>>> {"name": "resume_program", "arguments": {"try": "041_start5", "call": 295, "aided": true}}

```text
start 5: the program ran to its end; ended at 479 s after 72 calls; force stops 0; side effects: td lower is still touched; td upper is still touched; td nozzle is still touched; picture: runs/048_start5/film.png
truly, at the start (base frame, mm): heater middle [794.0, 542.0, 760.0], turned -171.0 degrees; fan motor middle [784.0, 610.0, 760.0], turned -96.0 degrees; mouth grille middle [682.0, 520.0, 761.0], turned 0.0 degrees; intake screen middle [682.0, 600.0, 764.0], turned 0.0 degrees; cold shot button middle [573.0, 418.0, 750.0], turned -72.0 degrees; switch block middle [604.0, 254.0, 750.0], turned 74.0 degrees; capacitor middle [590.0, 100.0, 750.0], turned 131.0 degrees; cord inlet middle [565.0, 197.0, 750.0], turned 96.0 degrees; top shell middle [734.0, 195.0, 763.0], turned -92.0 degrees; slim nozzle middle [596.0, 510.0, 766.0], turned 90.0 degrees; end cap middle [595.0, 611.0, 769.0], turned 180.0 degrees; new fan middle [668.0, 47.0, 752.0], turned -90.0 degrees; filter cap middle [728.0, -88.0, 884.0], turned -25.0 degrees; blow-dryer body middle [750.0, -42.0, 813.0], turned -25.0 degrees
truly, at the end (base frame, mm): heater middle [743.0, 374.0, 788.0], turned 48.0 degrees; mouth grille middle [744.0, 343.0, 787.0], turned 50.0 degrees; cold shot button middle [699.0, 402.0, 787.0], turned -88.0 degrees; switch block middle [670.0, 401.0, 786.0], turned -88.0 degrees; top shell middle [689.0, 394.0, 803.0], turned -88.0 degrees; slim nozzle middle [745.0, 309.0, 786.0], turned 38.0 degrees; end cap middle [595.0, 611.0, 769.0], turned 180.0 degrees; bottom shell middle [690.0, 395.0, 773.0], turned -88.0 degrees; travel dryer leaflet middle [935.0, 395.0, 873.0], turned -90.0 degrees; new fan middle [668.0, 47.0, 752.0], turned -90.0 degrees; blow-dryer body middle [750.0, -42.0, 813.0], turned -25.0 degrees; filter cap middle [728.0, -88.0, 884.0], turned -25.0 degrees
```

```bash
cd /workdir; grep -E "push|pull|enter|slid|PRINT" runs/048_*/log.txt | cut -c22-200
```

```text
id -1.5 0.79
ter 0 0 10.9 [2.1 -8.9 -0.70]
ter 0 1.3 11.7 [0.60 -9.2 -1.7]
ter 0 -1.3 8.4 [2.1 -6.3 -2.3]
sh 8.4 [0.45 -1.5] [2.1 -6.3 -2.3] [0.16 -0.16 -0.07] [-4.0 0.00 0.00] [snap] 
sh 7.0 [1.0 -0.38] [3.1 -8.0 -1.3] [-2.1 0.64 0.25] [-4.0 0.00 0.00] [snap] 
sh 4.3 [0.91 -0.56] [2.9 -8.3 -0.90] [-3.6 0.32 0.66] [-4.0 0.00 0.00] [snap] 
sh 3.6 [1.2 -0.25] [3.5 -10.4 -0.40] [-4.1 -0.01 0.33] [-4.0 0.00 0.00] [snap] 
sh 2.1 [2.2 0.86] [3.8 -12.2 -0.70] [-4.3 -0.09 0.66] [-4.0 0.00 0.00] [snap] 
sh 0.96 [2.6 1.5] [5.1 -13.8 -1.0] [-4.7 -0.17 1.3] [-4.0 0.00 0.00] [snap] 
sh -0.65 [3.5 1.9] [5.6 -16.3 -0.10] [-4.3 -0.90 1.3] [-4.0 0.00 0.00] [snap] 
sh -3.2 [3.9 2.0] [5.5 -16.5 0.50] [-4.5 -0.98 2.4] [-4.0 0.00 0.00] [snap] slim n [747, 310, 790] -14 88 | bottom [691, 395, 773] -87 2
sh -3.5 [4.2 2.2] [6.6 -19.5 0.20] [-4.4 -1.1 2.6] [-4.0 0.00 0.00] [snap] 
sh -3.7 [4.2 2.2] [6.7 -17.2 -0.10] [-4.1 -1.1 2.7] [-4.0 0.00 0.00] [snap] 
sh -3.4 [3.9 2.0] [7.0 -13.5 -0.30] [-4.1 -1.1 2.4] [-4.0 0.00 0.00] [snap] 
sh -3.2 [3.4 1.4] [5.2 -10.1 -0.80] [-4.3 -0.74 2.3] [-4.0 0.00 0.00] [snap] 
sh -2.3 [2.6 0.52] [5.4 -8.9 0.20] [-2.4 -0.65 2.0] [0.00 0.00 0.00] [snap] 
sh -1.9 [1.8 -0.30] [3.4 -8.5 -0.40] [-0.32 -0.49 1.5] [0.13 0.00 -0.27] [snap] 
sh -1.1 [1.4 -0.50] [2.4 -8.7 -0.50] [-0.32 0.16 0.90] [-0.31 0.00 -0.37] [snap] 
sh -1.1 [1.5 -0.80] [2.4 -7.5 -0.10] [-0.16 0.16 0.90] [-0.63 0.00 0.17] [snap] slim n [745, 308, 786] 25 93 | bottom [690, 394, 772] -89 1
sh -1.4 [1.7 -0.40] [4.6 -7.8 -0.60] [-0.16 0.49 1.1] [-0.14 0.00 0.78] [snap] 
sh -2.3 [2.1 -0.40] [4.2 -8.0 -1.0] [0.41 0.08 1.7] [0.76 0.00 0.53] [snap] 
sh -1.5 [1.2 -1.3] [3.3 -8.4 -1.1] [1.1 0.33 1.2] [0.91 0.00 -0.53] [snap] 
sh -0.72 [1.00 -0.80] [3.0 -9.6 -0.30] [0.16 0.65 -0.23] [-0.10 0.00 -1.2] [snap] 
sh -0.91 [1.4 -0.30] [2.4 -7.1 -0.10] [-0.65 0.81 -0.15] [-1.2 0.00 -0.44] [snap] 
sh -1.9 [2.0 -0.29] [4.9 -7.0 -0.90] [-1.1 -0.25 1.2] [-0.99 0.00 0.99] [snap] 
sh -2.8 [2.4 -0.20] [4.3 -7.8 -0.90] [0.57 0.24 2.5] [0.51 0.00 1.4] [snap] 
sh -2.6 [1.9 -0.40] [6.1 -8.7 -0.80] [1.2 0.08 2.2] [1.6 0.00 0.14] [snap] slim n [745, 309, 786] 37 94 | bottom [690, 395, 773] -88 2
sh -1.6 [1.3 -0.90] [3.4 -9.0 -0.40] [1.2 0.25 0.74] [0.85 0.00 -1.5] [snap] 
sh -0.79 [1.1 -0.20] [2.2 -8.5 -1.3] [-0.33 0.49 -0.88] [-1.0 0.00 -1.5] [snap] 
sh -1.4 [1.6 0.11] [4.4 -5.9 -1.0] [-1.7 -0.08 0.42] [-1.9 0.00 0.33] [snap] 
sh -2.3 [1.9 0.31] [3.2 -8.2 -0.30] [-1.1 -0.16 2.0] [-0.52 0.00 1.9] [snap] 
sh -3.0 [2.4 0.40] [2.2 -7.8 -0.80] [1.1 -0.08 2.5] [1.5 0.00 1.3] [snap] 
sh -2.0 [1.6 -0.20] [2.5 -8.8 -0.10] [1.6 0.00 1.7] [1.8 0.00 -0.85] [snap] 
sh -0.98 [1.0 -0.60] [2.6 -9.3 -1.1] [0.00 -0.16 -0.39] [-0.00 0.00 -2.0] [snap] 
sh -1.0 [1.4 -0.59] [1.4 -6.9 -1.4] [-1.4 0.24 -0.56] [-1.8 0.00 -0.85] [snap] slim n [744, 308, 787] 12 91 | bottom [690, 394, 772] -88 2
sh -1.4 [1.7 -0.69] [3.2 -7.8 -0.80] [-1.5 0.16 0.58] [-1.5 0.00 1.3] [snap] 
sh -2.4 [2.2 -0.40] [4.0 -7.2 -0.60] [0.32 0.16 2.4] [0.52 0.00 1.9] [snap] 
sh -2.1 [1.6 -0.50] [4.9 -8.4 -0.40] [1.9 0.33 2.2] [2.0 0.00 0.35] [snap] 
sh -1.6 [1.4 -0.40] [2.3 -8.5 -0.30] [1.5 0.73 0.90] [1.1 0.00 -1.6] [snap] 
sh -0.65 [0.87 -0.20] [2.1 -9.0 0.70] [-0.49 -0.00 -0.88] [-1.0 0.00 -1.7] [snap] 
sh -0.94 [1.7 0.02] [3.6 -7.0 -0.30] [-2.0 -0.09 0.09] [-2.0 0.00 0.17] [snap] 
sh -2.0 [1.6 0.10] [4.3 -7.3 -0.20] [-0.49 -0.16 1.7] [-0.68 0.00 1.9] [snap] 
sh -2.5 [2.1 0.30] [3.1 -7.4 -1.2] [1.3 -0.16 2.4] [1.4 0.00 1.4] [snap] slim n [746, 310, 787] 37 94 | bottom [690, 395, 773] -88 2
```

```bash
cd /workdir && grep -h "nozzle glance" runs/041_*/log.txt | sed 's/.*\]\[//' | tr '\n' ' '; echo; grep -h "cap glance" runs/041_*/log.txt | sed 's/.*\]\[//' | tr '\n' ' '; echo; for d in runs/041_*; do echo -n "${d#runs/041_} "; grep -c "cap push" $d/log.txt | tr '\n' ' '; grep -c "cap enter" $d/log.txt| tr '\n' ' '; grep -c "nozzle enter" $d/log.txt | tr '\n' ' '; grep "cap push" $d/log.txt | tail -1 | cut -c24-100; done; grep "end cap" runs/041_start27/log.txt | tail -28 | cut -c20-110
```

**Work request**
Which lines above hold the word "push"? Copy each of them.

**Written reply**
cd /workdir; grep -E "push|pull|enter|slid|PRINT" runs/048_*/log.txt | cut -c22-200
cd /workdir && grep -h "nozzle glance" runs/041_*/log.txt | sed 's/.*\]\[//' | tr '\n' ' '; echo; grep -h "cap glance" runs/041_*/log.txt | sed 's/.*\]\[//' | tr '\n' ' '; echo; for d in runs/041_*; do echo -n "${d#runs/041_} "; grep -c "cap push" $d/log.txt | tr '\n' ' '; grep -c "cap enter" $d/log.txt| tr '\n' ' '; grep -c "nozzle enter" $d/log.txt | tr '\n' ' '; grep "cap push" $d/log.txt | tail -1 | cut -c24-100; done; grep "end cap" runs/041_start27/log.txt | tail -28 | cut -c20-110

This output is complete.